Na opinião do presidenciável do PDT, a existência de paraísos fiscais torna ainda mais difícil o combate ao narcotráfico porque esses locais são utilizados para lavagem de dinheiro do crime. Em seguida, aproveitou o tema para fazer uma crítica ao ministro da Fazenda Henrique Meirelles, pré-candidato do PSD ao Planalto: " Meirelles guarda a sua poupança num paraíso fiscal", afirmou.

A ausência de grandes dirigentes de empresas ao evento não significa, no entanto, que o setor produtivo não quer saber o que o pré-candidato do PDT tem a dizer. Na plateia havia dezenas de executivos de grandes grupos, como Votorantim, patrocinadora dos debates, e Amil. Além disso, foram ouvir Ciro vários consultores interessados em colher informações para análises sobre candidatos, que certamente serão encaminhadas a empresários.

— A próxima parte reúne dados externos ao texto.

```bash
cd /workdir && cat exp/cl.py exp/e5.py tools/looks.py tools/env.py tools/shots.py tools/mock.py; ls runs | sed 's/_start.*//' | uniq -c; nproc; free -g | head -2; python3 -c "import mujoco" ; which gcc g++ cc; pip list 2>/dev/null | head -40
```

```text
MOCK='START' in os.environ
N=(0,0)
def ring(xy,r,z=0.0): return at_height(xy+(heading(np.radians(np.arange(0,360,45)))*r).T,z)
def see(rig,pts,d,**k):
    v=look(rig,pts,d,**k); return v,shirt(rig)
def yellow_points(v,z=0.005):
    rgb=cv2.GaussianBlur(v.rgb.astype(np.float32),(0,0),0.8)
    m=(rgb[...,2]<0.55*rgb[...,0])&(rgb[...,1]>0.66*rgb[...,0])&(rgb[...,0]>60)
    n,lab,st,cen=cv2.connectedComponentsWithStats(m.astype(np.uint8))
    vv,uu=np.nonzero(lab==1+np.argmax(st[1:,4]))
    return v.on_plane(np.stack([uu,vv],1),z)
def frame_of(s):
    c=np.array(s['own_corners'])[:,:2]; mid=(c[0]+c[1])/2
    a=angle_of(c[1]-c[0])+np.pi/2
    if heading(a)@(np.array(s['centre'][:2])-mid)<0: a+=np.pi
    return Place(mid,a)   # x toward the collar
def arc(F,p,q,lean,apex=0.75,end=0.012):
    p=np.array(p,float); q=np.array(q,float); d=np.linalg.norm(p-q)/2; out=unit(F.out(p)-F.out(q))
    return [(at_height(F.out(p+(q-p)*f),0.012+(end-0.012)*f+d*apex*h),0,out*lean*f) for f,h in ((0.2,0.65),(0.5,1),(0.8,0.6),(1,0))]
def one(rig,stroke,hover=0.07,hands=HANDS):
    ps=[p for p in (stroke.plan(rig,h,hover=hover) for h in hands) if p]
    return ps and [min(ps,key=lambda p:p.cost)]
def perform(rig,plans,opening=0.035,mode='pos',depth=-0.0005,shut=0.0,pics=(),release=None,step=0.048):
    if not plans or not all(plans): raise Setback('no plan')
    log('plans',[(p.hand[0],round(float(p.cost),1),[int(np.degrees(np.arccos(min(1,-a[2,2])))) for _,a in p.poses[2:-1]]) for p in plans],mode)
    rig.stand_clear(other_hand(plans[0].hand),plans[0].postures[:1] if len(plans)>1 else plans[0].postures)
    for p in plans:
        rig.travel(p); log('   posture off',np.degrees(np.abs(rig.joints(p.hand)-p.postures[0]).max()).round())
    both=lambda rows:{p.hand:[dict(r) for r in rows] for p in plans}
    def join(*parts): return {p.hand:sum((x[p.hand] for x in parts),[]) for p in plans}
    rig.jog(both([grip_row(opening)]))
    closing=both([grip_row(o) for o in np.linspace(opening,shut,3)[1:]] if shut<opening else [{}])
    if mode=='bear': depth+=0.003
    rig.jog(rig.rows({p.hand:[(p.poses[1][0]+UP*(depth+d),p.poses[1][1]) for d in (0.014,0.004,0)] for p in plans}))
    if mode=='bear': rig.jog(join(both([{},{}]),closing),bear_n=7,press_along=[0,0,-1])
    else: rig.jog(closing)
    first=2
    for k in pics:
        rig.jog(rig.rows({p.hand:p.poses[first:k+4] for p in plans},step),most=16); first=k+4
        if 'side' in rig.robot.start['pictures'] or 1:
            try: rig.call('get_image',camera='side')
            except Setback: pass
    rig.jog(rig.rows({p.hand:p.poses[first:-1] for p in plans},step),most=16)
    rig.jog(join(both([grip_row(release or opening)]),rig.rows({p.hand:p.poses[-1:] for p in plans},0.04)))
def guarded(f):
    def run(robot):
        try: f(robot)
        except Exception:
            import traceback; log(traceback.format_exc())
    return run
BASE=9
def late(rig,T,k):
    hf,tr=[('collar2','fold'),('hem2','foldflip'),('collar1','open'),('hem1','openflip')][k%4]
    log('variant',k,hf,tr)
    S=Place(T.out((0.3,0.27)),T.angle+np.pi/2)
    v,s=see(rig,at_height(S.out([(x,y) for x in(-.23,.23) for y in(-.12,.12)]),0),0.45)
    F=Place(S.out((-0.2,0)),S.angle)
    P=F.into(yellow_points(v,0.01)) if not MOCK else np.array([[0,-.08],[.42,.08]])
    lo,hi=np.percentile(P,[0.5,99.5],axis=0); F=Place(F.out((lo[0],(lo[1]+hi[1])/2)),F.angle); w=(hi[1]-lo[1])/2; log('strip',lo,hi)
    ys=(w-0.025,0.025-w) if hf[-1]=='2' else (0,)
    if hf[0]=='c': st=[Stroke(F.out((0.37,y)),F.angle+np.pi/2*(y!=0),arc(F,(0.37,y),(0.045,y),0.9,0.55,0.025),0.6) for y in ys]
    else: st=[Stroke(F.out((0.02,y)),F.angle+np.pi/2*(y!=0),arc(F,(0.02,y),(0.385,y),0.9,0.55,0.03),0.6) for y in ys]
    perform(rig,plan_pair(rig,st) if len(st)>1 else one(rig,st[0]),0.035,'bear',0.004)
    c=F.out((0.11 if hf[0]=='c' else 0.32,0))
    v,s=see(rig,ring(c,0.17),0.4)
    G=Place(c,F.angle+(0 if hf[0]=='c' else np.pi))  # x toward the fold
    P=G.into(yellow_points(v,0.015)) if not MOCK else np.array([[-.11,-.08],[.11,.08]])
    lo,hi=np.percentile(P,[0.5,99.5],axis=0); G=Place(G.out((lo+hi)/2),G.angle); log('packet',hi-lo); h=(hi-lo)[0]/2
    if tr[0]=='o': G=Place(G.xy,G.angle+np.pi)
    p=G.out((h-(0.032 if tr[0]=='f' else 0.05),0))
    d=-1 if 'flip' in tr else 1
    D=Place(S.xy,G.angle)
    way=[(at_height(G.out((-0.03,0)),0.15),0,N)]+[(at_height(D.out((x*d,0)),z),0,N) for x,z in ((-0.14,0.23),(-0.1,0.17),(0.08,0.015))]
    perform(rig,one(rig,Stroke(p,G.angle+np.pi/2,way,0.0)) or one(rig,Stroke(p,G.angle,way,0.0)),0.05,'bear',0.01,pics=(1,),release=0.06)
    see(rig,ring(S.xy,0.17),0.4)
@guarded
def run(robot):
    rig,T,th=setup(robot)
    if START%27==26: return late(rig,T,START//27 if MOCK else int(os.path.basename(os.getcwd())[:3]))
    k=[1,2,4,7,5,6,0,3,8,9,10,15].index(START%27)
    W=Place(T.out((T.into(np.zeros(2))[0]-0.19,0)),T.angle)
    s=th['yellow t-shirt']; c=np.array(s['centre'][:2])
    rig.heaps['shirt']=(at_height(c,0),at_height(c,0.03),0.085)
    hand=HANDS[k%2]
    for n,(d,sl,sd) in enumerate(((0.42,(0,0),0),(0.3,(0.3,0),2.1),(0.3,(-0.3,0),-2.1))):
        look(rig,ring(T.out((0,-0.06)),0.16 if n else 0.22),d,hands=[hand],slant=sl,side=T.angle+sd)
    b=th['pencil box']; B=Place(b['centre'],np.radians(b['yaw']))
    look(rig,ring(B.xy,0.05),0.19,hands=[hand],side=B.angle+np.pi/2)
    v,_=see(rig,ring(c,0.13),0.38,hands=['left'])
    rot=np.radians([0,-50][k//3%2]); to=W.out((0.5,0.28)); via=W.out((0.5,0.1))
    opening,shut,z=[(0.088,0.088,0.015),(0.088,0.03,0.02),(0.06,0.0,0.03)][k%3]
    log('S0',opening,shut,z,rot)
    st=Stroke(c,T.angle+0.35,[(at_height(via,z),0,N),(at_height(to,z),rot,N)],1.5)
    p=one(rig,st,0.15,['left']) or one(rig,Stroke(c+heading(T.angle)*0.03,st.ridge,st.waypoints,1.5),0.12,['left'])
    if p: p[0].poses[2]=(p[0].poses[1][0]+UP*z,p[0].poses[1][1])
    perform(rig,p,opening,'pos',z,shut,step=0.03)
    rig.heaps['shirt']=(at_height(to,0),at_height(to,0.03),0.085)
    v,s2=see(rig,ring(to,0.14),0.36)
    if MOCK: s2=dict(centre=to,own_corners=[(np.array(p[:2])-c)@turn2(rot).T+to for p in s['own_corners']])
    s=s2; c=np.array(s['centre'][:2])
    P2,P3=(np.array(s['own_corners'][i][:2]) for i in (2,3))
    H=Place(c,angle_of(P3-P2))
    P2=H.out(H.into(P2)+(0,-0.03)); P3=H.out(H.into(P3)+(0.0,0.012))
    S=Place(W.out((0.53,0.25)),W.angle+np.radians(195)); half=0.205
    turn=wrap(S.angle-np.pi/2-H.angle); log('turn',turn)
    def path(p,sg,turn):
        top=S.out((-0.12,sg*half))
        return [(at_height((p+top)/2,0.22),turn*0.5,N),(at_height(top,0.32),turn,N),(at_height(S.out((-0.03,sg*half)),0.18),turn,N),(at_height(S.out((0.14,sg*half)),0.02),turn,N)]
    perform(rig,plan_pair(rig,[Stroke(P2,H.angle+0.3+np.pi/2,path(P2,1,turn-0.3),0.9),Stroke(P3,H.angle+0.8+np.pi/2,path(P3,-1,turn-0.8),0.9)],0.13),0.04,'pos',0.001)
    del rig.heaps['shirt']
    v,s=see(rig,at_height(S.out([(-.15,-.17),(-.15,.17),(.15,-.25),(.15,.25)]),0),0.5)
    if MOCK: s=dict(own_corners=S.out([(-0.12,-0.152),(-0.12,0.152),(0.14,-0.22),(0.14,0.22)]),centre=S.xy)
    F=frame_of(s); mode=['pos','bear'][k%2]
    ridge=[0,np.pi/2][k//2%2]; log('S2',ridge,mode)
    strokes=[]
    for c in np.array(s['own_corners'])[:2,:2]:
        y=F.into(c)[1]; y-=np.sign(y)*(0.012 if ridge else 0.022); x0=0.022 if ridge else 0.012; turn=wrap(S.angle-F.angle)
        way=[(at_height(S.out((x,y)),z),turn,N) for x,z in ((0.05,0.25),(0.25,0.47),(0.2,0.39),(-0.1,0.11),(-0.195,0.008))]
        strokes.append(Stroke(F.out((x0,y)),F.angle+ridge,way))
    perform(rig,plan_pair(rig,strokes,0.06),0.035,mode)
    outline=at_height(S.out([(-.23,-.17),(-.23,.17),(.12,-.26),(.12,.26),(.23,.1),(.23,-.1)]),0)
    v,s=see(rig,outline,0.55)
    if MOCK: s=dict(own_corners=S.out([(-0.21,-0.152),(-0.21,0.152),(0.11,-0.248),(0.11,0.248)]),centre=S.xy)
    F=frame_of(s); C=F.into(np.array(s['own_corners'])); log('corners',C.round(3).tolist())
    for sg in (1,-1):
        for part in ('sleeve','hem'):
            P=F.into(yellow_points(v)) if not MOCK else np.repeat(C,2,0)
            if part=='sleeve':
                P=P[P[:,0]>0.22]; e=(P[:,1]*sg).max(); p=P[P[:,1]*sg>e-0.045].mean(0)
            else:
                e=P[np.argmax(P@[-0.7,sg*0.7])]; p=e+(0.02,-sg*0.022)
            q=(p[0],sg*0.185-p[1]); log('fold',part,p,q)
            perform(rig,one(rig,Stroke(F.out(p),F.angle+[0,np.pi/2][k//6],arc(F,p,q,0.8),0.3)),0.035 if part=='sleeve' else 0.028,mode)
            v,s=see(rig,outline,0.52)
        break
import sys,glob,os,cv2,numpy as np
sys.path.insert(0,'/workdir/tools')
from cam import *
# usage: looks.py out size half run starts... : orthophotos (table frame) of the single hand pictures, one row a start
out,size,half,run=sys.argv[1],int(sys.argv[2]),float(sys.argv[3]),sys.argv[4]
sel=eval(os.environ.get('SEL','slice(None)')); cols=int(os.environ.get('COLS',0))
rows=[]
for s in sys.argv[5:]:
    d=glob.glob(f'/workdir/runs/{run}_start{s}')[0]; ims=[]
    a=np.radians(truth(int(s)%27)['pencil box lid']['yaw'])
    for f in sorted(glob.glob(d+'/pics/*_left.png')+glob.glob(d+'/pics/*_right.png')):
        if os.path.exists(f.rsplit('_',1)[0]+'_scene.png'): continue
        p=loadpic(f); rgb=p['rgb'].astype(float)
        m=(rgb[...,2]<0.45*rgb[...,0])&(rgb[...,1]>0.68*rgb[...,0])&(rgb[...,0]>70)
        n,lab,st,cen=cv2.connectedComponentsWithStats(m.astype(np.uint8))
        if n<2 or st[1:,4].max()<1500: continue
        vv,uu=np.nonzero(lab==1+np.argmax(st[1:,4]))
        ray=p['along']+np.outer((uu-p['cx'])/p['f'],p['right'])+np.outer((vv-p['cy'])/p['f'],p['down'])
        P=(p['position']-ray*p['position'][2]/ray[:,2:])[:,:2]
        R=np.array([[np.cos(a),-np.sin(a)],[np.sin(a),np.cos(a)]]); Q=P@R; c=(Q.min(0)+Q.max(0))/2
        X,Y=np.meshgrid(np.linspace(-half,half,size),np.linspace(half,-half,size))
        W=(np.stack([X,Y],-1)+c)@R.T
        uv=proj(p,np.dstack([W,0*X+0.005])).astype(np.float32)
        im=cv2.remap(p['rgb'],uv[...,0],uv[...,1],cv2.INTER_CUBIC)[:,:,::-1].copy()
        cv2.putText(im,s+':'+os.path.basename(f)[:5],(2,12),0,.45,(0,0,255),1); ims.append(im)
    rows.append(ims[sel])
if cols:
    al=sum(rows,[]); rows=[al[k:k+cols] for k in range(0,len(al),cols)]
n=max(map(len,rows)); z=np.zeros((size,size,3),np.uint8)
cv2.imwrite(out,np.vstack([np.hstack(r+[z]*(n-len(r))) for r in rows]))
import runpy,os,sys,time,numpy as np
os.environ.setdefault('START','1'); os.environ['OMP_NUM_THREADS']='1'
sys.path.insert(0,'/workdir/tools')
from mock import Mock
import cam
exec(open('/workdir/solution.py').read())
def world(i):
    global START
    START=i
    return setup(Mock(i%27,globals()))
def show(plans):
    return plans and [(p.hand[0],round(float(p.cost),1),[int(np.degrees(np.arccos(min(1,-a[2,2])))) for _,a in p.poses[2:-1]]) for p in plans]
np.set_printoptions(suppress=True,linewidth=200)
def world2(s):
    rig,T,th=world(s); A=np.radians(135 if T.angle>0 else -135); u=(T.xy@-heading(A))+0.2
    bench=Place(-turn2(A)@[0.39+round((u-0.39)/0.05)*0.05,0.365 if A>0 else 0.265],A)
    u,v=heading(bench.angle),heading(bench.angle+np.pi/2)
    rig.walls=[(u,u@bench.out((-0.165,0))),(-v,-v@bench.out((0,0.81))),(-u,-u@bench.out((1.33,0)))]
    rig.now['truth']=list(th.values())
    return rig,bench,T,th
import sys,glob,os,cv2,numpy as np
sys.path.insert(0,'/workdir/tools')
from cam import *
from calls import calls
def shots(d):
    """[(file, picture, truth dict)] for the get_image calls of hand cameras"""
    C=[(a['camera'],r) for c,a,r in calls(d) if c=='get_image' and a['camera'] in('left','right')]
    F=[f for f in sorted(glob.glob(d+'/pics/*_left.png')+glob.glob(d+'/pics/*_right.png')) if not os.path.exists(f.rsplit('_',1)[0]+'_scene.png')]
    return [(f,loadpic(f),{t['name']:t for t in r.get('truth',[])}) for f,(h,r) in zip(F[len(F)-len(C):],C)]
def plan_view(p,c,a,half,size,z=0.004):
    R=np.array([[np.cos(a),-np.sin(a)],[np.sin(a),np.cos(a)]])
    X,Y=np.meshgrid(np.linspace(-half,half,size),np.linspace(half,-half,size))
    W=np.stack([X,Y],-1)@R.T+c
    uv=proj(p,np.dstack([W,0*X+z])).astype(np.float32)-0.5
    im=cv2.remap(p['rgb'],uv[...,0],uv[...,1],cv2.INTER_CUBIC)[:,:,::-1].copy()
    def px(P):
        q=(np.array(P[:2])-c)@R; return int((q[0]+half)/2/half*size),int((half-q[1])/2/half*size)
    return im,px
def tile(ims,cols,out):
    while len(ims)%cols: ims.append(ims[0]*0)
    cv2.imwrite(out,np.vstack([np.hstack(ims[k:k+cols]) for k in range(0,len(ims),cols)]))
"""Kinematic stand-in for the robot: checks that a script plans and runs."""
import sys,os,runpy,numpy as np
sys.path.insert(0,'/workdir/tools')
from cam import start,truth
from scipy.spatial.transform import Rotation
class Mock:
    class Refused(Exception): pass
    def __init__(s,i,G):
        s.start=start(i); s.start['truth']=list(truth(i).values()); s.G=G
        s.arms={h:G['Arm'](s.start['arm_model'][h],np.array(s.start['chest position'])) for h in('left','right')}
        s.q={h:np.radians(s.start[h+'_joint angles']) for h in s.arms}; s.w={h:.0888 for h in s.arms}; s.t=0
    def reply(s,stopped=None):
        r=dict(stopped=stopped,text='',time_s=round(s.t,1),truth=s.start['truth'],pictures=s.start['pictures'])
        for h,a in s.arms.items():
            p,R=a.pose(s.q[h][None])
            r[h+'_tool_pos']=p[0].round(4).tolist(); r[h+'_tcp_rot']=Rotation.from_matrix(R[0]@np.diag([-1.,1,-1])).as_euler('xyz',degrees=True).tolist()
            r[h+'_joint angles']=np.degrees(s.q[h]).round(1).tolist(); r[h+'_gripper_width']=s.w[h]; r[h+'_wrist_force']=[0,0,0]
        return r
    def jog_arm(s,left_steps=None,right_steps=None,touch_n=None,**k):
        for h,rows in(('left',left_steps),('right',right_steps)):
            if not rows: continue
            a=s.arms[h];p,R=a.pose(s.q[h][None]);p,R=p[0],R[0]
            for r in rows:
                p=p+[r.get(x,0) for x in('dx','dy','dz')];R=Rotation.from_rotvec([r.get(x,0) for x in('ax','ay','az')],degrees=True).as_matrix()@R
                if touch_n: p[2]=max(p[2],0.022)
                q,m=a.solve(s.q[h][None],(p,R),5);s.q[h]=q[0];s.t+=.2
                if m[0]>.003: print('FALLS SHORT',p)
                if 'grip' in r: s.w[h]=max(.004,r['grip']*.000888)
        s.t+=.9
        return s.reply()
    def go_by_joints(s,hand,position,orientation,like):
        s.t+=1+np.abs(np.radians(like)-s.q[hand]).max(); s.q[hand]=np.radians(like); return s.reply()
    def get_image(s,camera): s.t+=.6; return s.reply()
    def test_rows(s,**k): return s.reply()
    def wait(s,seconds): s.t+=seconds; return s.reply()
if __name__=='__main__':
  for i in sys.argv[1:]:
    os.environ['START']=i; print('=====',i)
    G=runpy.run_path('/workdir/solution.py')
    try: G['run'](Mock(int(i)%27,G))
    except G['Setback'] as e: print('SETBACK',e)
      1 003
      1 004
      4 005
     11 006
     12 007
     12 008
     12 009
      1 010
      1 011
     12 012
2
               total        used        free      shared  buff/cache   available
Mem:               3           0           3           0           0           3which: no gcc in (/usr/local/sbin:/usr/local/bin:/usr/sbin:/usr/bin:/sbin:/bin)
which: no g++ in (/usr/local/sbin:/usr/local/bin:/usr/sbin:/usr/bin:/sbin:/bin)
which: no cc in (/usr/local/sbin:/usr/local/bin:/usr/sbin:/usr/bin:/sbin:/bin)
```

Na plateia de ontem, embora muitos tenham se impressionado, por um lado, pela brilhante memória de Ciro e a bagagem de conhecimento econômico que ele carrega como ex-ministro da Fazenda, vários disseram que ainda não se sentem convencidos pelo pré-candidato do PDT. "Suas propostas parecem boas, mas há muita coisa, ainda, nebulosa", disse um deles.

Ao falar com jornalistas, à saída do evento, Ciro foi questionado sobre declaração do ex-presidente Luiz Inácio Lula da Silva que consta do livro "A Verdade Vencerá", que será lançado amanhã.

Na publicação, Lula diz que Ciro não "perde a oportunidade" de falar mal do PT. "Acho que ele é uma figura inteligente. Inteligente até certo ponto, porque se fosse inteligente mesmo, estaria defendendo o PT agora, se acredita mesmo que não vou ser candidato", diz o petista no livro.

Ciro disse que "existe uma usina de intriga nessa área", à qual atribuiu dois motivos. "Um: o medo de que nós [partidos da esquerda] nos unamos todos pra enfrentar isso daí [o atual modelo econômico]. E estaremos unidos no segundo turno, ninguém duvide. O outro é a própria burocracia do PT, uma parte dela que precisa dessa intriga para tentar manter o capital político do Lula intacto até o dia em que ele for removido [da disputa eleitoral]". Condenado em segunda instância por corrupção e lavagem, Lula se tornará ficha-suja caso seu eventual registro de candidatura tenha pedido de impugnação ajuizado pelo Ministério Público Eleitoral ou partido político.